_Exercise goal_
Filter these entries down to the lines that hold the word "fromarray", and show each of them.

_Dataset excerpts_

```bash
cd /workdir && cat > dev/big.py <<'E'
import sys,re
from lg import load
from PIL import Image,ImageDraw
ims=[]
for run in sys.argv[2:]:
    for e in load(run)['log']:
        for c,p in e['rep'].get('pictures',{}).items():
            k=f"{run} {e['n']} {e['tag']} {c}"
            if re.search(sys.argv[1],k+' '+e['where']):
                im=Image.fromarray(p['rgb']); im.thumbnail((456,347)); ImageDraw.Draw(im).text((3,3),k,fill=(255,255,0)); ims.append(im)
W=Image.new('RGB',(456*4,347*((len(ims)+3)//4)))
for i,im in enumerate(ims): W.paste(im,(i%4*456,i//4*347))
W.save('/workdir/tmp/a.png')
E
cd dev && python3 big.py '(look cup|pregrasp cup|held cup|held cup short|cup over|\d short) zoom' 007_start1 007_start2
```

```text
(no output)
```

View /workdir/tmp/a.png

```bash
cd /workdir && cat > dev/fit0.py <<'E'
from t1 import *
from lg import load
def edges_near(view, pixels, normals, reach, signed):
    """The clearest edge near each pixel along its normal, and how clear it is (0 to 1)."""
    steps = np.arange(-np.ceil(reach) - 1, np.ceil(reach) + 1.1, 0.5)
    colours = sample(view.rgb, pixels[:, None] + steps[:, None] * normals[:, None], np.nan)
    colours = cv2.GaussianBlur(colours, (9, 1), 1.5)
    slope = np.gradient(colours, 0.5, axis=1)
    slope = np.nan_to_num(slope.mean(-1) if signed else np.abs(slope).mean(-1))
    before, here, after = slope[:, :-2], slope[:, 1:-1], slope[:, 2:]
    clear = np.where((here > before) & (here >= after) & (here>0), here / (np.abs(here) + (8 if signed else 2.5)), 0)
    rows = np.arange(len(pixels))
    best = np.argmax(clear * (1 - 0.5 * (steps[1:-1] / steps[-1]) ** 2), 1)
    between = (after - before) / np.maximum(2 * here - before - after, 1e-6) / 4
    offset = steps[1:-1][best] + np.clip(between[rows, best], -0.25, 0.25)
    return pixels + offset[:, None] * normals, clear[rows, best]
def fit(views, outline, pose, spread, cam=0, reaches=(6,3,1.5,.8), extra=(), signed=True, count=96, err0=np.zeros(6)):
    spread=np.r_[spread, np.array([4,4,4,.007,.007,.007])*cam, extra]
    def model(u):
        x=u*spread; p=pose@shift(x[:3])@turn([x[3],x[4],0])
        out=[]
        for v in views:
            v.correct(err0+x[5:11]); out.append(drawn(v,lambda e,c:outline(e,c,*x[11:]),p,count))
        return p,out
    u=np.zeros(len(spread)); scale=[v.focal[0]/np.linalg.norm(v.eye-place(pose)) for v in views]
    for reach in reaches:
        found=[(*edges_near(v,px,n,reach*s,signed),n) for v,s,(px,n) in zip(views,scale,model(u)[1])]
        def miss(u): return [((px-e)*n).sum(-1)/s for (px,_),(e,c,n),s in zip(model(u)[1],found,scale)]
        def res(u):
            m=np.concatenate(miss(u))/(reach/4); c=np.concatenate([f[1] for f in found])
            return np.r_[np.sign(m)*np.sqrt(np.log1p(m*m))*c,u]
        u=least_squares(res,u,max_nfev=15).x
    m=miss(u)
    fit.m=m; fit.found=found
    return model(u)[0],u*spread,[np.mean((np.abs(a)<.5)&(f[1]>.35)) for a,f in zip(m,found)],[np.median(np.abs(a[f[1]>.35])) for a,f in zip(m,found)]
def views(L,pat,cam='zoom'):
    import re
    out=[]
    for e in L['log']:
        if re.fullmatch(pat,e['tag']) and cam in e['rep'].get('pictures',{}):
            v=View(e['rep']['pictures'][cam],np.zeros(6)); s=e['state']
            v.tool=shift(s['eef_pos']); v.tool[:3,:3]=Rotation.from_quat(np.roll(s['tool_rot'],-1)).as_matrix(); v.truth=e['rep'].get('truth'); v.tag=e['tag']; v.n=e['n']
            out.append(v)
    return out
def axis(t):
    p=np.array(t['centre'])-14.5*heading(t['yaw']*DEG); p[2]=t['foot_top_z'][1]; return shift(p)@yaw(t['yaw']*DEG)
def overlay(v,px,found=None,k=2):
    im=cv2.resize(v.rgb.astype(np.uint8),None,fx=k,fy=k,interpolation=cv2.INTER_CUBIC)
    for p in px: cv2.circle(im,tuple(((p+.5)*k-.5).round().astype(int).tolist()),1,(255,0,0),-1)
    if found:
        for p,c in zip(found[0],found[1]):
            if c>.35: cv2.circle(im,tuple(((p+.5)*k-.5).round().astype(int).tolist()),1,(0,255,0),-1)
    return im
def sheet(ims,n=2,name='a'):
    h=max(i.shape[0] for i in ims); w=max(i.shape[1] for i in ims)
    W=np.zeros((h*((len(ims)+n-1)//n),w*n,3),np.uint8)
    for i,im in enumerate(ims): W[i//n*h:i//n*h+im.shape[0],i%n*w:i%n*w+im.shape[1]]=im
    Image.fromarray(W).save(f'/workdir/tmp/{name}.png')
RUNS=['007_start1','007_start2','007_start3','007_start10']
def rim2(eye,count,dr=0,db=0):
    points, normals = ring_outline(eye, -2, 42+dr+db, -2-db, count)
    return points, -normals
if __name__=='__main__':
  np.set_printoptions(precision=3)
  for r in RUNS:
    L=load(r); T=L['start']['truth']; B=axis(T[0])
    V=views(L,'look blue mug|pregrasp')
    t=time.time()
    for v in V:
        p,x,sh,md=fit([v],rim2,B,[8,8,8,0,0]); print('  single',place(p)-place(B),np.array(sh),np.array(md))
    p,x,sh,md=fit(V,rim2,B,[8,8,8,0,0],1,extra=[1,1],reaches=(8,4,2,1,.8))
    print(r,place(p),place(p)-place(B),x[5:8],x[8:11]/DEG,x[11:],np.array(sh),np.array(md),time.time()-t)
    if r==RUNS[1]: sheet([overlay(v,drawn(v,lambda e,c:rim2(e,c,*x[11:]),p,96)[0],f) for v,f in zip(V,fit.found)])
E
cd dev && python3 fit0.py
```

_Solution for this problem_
                im=Image.fromarray(p['rgb']); im.thumbnail((456,347)); ImageDraw.Draw(im).text((3,3),k,fill=(255,255,0)); ims.append(im)
    Image.fromarray(W).save(f'/workdir/tmp/{name}.png')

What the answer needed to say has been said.